Stochastic Context-Free L-Grammar DNA Modeling Machine Learning Data Mining Bioinformatics
Institute of Information Theories and Applications FOI ITHEA
Formal grammars can used for describing complex repeatable structures such as DNA sequences. In
this paper, we describe the structural composition of DNA sequences using a context-free stochastic L-grammar.

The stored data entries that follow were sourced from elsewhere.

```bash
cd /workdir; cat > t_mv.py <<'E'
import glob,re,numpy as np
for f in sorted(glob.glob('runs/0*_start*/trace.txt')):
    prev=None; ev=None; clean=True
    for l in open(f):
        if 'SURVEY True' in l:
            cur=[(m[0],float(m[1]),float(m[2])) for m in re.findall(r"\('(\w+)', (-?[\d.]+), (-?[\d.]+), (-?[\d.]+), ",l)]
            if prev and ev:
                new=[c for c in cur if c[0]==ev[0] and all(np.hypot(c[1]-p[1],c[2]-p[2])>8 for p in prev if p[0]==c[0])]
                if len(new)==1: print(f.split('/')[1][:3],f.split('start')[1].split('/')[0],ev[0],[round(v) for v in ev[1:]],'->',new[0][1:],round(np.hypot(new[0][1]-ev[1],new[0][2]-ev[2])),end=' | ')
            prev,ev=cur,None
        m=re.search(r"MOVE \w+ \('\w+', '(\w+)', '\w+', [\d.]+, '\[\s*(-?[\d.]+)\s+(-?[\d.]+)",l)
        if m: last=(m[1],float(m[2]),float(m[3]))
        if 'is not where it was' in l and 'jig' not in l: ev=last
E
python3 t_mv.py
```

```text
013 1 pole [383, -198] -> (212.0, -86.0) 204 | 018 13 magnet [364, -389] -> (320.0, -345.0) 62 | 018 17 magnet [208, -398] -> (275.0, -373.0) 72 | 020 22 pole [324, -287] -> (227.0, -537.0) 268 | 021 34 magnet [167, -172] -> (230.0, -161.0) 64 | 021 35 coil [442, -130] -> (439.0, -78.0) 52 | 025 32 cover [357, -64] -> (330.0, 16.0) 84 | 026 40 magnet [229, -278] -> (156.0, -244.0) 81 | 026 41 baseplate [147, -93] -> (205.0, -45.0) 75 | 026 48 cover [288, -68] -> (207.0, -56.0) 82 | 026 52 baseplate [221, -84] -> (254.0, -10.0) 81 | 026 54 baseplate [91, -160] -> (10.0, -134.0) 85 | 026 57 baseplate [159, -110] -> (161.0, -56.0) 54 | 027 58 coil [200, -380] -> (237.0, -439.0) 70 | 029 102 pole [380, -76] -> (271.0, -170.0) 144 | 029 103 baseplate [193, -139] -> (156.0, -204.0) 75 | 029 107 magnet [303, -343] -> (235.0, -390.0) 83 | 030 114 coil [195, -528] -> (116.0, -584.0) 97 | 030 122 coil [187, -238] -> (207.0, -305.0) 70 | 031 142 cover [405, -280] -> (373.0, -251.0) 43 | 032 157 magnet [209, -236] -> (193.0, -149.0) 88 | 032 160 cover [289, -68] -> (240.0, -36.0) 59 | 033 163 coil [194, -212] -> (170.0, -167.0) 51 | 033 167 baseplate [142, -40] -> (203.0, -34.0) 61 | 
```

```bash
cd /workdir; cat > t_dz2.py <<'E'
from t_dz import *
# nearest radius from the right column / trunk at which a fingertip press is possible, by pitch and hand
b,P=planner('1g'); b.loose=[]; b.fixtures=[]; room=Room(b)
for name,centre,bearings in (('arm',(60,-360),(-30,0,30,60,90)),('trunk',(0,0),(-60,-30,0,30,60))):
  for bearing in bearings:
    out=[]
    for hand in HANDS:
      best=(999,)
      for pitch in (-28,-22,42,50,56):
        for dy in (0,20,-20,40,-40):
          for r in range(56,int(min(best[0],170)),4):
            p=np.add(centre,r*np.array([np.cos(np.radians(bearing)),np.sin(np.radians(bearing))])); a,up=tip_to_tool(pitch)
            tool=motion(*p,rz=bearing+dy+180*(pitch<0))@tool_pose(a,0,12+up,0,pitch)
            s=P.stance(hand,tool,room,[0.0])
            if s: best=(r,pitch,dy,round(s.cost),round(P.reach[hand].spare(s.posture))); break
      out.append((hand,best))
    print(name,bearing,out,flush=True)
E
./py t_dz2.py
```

L-grammars are a special class of parallel grammars that can model the growth of living organisms, e.g. plant
development, and model the morphology of a variety of organisms. We believe that parallel grammars also can
be used for modeling genetic mechanisms and sequences such as promoters. Promoters are short regulatory
DNA sequences located upstream of a gene. Detection of promoters in DNA sequences is important for
successful gene prediction. Promoters can be recognized by certain patterns that are conserved within a species,
but there are many exceptions which makes the promoter recognition a complex problem. We replace the
problem of promoter recognition by induction of context-free stochastic L-grammar rules, which are later used for
the structural analysis of promoter sequences. L-grammar rules are derived automatically from the drosophila and
vertebrate promoter datasets using a genetic programming technique and their fitness is evaluated using a
Support Vector Machine (SVM) classifier. The artificial promoter sequences generated using the derived L-
grammar rules are analyzed and compared with natural promoter sequences.